Arguing that being part of the European Union is not in the British interest, that NATO has outlived its usefulness, that protectionist policies or anti-immigration policies are desirable is not fascist. These ideas have no connection to fascism whatsoever. They are far more closely linked to traditional liberal democracy. They represent the reassertion of the foundation of liberal democracy, which is the self-governing nation-state. It is the foundation of the United Nations, whose members are nation-states, and where the right to national self-determination is fundamental.
Liberal democracy does not dictate whether a nation should be a member in a multinational organization, adopt free trade policies or protectionism, or welcome or exclude immigrants. These are decisions to be made by the people – or more precisely, by the representatives they select. The choices may be wise, unwise or even unjust. However, the power to make these choices rests, in a liberal democracy, in the hands of the citizens.
What we are seeing is the rise of the nation-state against the will of multinational organizations and agreements. There are serious questions about membership in the EU, NATO and trade agreements, and equally about the right to control borders. Reasonable people can disagree, and it is the political process of each nation that retains the power to determine shifts in policy. There is no guarantee that the citizenry will be wise, but that cuts both ways and in every direction.
The current rise of nationalism in Europe is the result of European institutions’ failure to function effectively.

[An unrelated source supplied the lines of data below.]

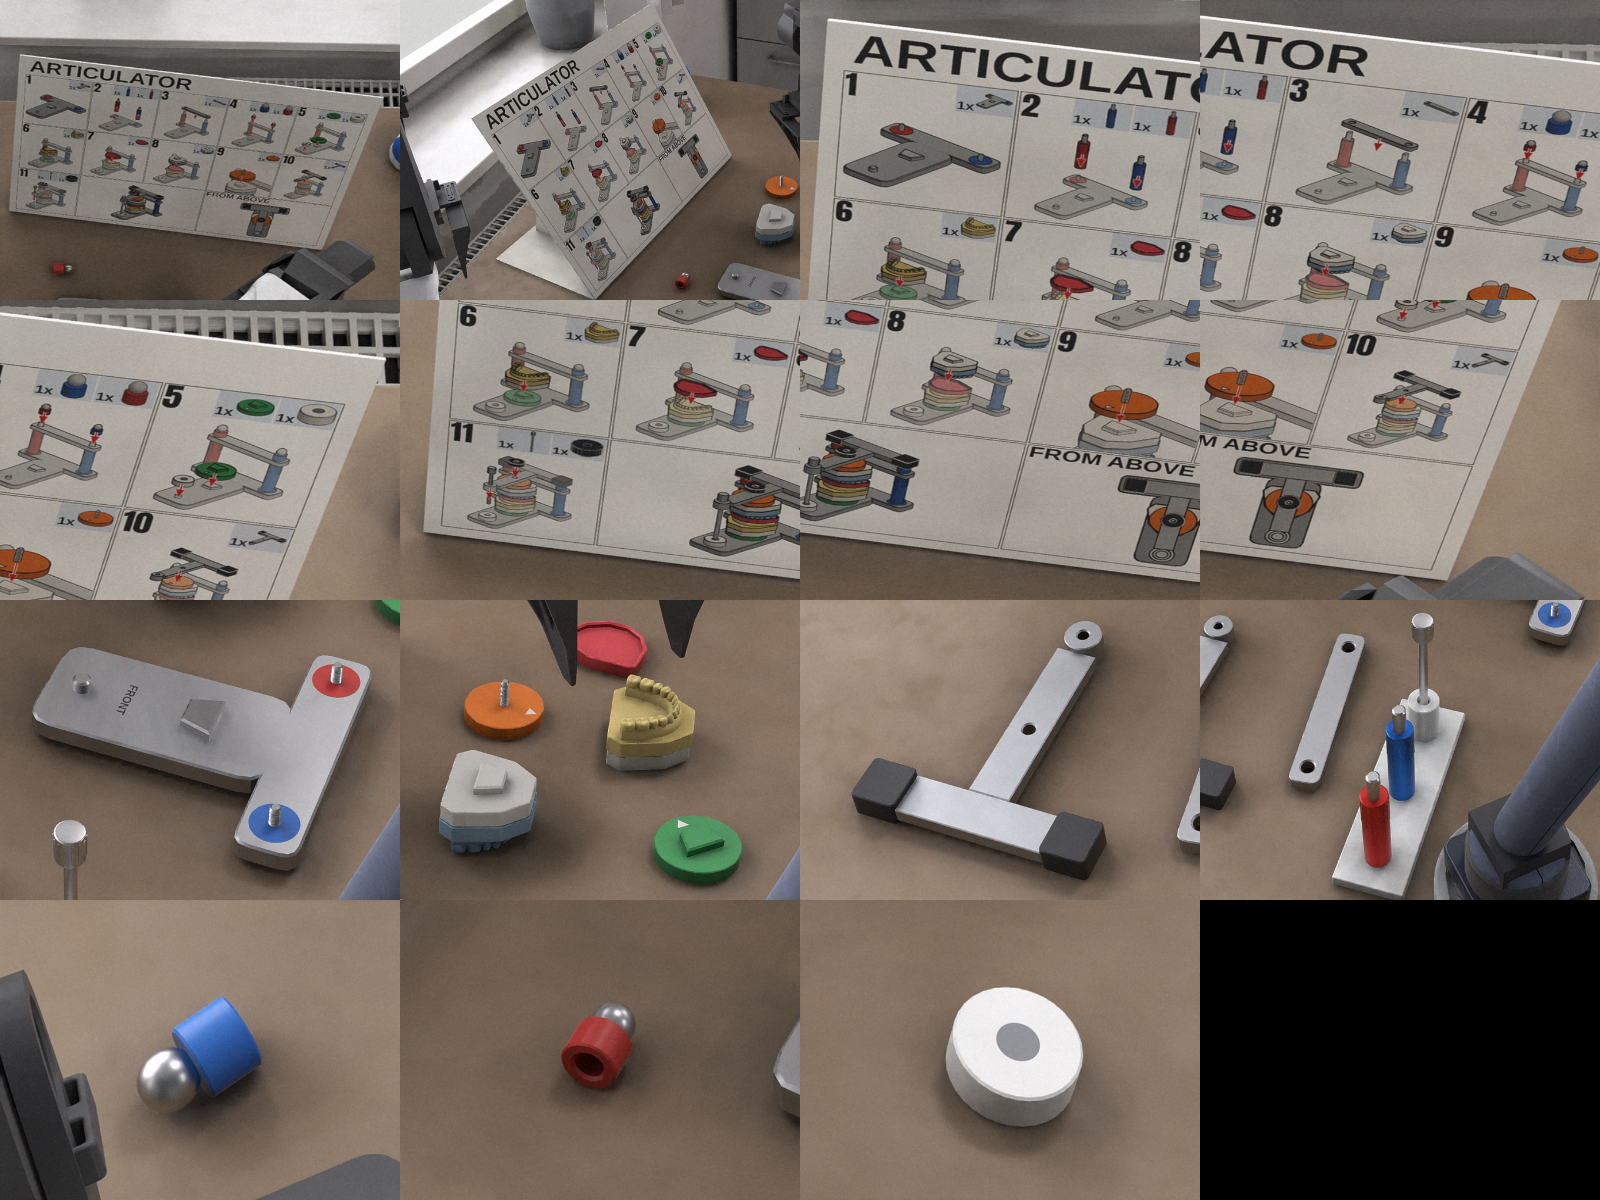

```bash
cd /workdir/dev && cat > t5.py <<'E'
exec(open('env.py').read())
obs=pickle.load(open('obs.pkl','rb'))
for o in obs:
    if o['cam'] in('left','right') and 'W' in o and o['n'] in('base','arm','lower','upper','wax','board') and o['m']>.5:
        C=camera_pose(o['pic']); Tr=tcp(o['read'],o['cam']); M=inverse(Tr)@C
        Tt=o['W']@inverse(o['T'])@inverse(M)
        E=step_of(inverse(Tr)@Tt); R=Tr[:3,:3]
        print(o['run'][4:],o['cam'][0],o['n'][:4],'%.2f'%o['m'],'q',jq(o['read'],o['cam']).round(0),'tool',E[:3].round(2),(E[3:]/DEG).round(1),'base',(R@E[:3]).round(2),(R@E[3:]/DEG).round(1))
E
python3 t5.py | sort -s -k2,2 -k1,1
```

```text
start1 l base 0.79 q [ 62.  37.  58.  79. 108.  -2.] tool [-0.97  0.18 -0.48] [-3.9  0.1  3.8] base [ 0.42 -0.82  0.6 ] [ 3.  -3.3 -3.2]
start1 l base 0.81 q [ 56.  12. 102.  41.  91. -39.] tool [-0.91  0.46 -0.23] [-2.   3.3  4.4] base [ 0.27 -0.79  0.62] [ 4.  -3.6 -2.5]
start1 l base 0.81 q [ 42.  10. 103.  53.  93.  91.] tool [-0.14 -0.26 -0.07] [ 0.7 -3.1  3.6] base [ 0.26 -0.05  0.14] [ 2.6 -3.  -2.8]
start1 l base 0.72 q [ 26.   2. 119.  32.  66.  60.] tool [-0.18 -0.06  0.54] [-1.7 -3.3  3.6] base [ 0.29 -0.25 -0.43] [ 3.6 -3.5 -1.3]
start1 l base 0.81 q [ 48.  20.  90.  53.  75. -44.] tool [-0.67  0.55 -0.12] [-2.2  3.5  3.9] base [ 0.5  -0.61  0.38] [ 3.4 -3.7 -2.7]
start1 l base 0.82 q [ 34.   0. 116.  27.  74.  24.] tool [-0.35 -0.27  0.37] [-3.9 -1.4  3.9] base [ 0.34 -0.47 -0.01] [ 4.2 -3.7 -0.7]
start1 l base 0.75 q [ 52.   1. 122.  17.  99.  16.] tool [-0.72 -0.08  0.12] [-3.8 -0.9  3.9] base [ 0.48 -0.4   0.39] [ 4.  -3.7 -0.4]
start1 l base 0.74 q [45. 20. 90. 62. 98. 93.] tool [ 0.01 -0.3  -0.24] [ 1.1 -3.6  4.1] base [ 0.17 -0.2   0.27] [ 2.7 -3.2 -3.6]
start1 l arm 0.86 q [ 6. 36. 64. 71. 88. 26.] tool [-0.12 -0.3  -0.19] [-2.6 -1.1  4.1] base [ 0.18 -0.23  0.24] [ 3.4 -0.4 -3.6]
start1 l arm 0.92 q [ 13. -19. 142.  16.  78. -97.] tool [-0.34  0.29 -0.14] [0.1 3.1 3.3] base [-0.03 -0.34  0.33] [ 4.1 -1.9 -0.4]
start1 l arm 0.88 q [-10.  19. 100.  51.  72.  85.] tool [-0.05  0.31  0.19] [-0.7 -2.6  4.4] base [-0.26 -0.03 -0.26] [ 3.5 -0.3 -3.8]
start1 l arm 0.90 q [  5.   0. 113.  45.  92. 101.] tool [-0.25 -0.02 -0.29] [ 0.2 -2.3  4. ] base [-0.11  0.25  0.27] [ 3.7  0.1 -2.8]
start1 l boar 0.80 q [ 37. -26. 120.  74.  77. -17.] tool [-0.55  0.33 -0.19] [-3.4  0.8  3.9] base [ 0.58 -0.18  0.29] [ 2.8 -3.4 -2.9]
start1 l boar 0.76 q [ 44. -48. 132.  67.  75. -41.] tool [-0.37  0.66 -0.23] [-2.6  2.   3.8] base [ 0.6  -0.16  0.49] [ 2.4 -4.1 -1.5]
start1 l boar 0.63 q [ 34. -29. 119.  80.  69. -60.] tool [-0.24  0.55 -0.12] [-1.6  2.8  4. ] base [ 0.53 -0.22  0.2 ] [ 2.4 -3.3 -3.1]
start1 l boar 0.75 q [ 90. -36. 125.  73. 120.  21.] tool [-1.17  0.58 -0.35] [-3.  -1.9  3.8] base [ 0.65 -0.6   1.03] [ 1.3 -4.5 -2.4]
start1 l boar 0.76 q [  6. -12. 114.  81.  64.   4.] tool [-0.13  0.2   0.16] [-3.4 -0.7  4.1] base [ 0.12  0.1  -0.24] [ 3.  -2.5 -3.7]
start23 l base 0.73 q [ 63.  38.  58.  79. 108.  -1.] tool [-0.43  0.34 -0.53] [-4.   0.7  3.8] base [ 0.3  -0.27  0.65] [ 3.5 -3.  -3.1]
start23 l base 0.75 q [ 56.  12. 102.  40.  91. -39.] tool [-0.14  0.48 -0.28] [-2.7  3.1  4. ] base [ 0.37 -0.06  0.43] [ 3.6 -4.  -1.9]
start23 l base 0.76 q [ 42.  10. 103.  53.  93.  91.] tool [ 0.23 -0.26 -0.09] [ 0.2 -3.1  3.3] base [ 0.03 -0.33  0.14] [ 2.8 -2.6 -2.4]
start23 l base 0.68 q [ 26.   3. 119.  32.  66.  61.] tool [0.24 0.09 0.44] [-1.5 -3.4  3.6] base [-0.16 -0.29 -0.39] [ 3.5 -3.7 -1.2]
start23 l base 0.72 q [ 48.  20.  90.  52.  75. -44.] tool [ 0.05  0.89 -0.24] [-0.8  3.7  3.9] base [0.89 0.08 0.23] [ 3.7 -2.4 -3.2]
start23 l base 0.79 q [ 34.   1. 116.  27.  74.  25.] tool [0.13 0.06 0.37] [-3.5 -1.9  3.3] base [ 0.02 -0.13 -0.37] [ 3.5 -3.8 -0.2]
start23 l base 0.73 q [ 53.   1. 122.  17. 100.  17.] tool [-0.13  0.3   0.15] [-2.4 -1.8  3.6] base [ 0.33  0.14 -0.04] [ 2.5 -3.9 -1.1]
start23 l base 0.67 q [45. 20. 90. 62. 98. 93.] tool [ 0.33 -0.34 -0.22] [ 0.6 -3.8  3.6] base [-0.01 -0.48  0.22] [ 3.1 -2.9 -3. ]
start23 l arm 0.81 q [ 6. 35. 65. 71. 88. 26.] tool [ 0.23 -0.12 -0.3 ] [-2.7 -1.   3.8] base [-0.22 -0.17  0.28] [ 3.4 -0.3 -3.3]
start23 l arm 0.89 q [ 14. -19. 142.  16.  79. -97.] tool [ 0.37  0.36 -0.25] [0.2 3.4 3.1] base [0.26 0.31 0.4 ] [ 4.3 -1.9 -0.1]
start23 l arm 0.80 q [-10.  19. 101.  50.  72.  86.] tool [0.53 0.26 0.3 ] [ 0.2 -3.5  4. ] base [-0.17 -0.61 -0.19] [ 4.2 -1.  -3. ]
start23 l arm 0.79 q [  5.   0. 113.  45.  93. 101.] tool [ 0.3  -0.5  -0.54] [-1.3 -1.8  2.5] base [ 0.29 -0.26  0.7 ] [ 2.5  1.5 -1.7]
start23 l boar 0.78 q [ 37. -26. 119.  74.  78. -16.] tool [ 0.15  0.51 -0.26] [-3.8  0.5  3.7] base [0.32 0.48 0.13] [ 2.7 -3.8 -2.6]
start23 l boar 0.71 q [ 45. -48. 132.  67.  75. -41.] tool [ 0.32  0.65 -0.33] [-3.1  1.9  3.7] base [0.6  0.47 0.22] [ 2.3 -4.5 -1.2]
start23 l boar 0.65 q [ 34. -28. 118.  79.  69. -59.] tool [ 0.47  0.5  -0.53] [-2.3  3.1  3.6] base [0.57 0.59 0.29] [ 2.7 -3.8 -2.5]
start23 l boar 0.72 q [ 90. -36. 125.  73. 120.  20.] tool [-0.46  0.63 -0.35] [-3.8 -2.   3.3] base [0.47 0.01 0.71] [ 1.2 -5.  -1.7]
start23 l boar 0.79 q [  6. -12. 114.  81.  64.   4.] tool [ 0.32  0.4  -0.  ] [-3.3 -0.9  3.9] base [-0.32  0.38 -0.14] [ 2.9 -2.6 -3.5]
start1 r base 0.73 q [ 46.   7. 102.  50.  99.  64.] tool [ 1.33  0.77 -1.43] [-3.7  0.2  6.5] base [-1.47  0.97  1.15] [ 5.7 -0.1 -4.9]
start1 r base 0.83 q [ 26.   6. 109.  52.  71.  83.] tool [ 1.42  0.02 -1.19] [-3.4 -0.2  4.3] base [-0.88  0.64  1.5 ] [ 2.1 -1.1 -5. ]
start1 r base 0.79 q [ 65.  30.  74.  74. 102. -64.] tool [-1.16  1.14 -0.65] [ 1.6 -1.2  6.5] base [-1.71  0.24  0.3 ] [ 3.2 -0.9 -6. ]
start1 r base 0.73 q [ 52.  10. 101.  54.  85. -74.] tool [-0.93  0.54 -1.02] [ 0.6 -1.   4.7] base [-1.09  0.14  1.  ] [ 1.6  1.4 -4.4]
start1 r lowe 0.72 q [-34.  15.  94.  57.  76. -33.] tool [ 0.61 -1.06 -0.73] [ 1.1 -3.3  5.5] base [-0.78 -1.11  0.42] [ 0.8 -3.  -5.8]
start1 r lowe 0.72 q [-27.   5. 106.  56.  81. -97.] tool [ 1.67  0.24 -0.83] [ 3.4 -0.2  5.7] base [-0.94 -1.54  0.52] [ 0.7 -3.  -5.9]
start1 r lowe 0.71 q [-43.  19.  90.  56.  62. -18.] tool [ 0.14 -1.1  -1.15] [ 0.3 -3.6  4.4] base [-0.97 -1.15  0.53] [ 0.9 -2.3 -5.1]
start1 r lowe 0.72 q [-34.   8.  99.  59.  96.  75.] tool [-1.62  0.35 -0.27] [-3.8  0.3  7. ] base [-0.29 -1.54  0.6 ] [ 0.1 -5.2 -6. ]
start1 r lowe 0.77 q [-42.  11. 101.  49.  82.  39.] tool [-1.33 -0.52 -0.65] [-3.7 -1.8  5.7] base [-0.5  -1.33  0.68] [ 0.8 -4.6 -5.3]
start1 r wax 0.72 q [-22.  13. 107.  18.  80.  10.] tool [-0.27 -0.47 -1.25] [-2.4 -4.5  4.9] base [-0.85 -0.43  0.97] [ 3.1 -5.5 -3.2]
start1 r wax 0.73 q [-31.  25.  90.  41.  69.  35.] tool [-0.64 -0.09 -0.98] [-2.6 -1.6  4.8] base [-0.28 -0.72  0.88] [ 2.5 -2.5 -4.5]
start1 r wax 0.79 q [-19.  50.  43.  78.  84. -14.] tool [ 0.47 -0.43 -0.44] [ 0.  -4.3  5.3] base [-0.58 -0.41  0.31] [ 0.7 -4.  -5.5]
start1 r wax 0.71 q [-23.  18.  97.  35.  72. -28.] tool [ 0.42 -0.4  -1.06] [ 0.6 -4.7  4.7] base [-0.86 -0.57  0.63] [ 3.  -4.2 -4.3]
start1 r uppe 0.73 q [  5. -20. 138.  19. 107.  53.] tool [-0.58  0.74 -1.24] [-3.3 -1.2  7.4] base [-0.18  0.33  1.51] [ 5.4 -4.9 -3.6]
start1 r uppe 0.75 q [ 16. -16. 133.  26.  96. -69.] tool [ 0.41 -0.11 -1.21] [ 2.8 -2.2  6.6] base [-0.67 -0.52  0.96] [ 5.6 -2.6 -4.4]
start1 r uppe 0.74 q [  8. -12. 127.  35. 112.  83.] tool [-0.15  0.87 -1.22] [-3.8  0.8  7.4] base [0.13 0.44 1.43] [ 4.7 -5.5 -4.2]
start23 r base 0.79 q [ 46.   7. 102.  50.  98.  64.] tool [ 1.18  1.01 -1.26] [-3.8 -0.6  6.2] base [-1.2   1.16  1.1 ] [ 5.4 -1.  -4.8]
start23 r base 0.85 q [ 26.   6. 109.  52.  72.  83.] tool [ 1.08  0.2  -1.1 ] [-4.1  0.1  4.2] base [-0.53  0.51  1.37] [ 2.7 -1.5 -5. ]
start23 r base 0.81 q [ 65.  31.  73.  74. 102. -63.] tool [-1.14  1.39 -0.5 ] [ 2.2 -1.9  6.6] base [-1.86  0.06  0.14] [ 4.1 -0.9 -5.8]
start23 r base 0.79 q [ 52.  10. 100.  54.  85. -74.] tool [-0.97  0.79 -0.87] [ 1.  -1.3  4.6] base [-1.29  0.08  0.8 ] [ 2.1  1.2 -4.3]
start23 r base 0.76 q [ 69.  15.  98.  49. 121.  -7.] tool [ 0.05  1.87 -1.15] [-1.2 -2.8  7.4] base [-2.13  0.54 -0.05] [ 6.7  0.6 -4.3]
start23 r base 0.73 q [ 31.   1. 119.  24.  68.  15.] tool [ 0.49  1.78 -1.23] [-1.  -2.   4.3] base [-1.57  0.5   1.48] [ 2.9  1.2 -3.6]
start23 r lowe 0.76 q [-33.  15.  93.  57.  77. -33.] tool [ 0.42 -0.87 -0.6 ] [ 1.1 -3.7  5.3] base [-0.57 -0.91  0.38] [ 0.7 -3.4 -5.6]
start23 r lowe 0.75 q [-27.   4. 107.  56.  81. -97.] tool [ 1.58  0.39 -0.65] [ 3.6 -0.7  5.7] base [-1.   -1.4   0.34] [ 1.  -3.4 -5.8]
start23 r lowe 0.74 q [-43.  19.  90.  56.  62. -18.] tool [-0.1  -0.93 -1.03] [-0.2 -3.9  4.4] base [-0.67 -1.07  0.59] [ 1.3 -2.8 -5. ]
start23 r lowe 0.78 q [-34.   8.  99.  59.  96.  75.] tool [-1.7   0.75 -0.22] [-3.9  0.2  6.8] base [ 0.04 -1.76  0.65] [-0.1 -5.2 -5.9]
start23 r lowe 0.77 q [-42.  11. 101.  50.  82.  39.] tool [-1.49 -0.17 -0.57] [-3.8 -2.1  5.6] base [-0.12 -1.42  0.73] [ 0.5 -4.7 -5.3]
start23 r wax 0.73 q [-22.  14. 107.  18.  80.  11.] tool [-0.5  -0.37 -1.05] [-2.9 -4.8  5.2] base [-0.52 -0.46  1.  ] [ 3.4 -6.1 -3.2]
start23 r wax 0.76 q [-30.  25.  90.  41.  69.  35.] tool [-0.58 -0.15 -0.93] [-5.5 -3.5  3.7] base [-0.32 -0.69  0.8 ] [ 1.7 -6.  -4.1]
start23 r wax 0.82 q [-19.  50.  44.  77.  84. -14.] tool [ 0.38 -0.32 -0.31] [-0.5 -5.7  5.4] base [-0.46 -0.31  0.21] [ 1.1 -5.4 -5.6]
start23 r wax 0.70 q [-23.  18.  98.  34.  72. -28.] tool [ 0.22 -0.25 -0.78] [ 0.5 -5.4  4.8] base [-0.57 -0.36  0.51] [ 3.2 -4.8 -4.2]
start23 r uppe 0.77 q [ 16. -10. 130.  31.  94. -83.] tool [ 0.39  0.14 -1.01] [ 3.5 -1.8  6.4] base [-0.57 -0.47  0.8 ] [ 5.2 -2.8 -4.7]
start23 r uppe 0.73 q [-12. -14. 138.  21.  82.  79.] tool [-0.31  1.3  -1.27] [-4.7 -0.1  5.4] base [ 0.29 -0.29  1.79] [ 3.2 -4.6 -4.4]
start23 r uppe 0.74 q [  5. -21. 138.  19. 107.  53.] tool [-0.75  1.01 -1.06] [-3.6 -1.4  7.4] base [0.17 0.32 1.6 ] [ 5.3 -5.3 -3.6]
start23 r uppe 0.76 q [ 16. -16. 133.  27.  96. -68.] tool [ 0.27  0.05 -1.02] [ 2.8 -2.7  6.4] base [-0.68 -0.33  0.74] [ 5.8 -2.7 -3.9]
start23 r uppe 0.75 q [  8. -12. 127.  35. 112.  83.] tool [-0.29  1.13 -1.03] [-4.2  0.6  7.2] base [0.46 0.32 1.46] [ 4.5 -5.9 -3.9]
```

Eight years after 2008, Europe still has not solved its economic problems. A year after the massive influx of refugees in Europe, there is still no coherent and effective policy to address the issue. Given this, it would be irresponsible for citizens and leaders not to raise questions as to whether they should remain in the EU or follow its dictates. Similarly, there is no reason for Donald Trump not to challenge the idea that free trade is always advantageous, or to question NATO. However obnoxious his style and however confusing his presentation, he is asking questions that must be asked.
In the 1950s, the McCarthyites charged anyone they didn’t like with being communists. Today, those who disapprove of the challengers of the current system call them fascists. Now, some of the opponents of the EU or immigration may really be fascists. But the hurdle for being a fascist is quite high. Fascism is far more than racism, tinkering with the judiciary, or staging a violent demonstration. Real fascism is Nazi Germany’s “leader principle” – which dictated absolute obedience to the Führer, whose authority was understood to be above the law.
We are seeing a return to nationalism in Europe and the United States because it is not clear to many that internationalism, as followed since World War II, benefits them any longer. They may be right or wrong, but to claim that fascism is sweeping Europe and the United States raises the question of whether those who say this understand the principles of fascism or the intimate connection between nationalism and liberal democracy.